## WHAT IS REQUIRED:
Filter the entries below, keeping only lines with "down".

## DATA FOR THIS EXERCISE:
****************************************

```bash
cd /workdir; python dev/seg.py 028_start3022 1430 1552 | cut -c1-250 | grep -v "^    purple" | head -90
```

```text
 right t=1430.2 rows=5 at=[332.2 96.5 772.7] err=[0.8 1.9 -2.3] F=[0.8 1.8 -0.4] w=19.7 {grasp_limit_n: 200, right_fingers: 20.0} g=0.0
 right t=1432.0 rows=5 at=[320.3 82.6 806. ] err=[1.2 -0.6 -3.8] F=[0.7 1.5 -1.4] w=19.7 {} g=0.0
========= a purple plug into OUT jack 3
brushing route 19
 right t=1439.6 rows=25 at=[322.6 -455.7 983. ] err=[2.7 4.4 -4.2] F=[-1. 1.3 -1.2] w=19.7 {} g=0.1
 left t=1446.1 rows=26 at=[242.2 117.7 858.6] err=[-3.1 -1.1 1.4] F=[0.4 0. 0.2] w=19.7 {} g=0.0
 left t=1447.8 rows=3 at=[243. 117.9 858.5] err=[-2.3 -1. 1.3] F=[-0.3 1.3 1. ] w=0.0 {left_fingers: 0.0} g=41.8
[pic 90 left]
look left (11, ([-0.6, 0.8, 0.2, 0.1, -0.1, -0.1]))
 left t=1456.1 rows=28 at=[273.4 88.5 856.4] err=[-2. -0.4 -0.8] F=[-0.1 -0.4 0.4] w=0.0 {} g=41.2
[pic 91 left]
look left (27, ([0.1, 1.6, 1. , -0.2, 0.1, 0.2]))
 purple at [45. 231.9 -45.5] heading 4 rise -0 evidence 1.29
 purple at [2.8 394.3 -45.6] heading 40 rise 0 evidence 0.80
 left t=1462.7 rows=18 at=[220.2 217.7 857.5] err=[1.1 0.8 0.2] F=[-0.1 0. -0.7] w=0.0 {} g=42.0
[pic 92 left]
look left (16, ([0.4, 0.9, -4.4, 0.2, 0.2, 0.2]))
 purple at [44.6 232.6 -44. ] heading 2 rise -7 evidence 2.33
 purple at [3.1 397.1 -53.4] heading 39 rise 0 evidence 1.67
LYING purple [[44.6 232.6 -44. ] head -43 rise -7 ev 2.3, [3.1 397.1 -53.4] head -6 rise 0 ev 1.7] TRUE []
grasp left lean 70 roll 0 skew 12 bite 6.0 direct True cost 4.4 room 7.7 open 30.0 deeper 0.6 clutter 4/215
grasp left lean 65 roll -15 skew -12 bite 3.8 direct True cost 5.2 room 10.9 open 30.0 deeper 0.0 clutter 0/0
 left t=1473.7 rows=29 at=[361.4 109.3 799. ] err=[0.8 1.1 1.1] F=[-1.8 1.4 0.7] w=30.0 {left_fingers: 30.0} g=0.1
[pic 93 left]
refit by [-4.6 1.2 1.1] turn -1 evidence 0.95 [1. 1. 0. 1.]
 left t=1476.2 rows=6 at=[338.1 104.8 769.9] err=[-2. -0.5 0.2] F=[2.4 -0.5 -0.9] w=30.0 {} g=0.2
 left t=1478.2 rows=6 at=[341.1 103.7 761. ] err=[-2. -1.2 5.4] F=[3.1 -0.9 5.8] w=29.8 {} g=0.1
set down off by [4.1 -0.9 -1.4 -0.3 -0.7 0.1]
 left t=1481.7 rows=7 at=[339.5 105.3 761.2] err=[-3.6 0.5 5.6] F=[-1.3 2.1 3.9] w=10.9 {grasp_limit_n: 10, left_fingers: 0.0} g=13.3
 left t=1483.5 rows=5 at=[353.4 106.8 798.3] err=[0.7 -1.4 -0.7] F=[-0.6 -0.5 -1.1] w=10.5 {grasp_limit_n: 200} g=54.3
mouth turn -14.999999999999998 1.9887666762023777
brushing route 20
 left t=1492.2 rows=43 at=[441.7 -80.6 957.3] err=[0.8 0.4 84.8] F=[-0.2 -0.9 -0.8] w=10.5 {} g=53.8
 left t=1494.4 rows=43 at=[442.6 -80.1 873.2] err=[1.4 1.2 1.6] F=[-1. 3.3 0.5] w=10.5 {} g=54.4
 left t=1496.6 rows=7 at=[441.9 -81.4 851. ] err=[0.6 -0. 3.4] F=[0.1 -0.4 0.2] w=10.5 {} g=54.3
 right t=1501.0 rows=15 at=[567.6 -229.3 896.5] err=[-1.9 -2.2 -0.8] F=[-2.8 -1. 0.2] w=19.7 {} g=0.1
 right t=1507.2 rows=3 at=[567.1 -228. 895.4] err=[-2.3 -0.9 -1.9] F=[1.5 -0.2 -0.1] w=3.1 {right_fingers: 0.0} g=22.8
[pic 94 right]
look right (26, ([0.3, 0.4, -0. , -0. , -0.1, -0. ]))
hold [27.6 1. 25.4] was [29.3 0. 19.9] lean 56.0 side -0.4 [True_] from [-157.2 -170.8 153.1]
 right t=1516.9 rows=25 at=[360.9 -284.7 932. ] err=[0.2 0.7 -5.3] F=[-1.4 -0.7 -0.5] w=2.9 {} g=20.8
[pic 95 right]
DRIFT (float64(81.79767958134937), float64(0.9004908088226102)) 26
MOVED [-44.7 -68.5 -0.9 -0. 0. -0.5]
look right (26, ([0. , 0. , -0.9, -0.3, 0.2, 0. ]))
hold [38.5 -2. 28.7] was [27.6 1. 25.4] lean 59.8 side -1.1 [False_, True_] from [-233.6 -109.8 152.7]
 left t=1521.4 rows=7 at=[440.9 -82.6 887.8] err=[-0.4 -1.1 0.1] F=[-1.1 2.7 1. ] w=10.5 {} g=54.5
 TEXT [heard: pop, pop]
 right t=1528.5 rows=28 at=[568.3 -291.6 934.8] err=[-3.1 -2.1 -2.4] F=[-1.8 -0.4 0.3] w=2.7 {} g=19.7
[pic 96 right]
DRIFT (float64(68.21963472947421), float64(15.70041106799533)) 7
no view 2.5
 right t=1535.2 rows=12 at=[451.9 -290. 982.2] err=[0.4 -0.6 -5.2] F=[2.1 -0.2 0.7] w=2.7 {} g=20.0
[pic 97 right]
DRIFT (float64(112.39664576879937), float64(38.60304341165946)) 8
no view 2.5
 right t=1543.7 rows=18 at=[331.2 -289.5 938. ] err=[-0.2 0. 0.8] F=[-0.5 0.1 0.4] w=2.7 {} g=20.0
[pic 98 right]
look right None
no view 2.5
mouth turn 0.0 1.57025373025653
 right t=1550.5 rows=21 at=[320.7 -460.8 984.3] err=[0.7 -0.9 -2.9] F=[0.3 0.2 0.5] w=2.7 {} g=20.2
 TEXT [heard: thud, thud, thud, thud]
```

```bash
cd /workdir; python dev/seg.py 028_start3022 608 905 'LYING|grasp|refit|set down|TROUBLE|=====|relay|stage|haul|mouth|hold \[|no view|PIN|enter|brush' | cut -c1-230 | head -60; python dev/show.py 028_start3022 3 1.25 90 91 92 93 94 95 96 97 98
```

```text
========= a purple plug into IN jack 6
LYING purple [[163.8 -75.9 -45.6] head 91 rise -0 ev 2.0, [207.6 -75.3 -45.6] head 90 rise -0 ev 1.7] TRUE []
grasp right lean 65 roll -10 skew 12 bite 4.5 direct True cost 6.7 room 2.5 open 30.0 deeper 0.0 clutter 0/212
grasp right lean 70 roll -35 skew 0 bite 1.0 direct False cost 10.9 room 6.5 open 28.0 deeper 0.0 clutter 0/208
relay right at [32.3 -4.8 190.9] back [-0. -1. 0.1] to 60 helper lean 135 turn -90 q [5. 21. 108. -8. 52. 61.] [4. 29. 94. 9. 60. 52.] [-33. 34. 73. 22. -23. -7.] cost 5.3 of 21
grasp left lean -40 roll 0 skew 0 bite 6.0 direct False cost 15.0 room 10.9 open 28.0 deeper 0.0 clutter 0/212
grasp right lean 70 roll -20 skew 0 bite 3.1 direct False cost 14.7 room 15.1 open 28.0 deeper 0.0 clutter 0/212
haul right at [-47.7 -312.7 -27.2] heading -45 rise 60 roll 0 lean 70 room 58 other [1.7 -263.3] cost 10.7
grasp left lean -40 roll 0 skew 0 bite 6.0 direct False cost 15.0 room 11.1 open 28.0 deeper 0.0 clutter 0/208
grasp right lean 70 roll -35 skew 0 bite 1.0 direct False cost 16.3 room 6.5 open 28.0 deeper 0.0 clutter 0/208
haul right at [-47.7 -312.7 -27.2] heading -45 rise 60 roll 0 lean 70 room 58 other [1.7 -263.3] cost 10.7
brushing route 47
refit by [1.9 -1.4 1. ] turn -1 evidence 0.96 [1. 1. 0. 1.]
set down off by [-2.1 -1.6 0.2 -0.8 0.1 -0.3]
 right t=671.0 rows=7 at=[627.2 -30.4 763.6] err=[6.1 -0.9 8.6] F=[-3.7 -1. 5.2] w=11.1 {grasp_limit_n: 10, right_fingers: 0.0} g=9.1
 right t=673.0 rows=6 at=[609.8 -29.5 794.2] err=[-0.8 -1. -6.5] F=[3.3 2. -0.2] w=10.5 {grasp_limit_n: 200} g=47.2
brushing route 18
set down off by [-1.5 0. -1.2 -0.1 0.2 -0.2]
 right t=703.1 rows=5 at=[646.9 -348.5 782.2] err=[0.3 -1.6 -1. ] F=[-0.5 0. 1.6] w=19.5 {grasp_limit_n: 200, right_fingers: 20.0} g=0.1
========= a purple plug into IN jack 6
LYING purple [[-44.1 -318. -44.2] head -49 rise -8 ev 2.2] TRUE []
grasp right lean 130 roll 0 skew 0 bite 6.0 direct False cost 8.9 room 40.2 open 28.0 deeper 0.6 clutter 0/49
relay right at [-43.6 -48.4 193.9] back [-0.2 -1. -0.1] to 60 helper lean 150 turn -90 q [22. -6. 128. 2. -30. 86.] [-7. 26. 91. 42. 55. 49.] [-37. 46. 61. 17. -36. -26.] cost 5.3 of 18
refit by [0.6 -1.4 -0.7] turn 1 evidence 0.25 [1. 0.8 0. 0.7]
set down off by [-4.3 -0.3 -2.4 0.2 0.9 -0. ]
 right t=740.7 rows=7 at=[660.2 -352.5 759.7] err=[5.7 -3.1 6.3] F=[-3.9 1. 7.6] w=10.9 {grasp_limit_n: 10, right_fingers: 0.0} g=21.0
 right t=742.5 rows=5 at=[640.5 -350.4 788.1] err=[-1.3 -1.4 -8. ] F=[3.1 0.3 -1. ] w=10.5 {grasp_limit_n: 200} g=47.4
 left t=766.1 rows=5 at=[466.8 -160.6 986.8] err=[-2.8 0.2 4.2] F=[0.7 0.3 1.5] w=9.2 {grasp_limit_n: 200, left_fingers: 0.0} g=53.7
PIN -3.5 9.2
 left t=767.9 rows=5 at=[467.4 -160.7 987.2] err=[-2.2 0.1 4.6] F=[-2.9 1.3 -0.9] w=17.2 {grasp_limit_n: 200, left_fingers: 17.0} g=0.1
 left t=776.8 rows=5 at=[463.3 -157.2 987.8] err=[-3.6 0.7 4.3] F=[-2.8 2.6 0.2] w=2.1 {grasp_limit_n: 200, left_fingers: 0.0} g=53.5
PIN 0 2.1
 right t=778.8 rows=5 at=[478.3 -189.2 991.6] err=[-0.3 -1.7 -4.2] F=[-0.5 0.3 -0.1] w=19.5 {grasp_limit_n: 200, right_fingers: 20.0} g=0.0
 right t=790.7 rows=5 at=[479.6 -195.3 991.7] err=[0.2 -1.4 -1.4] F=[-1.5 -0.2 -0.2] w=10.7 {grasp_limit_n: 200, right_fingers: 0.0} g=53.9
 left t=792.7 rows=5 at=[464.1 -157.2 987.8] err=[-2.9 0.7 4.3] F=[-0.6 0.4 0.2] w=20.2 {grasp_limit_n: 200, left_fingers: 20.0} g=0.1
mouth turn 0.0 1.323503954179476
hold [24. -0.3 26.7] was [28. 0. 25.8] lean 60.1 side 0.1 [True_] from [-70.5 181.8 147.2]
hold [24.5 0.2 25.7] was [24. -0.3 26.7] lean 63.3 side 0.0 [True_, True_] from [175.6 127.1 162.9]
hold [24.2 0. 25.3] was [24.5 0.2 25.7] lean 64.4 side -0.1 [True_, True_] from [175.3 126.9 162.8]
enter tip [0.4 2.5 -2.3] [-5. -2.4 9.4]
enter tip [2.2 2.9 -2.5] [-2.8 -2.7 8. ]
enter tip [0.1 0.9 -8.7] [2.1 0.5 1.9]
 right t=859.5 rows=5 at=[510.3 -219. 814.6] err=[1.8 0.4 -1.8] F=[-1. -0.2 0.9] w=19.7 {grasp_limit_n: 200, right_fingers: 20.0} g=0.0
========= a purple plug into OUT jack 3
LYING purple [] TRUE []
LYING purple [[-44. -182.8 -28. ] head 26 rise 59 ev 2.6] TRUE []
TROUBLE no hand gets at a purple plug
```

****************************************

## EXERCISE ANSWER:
set down off by [4.1 -0.9 -1.4 -0.3 -0.7 0.1]
cd /workdir; python dev/seg.py 028_start3022 608 905 'LYING|grasp|refit|set down|TROUBLE|=====|relay|stage|haul|mouth|hold \[|no view|PIN|enter|brush' | cut -c1-230 | head -60; python dev/show.py 028_start3022 3 1.25 90 91 92 93 94 95 96 97 98
set down off by [-2.1 -1.6 0.2 -0.8 0.1 -0.3]
set down off by [-1.5 0. -1.2 -0.1 0.2 -0.2]
set down off by [-4.3 -0.3 -2.4 0.2 0.9 -0. ]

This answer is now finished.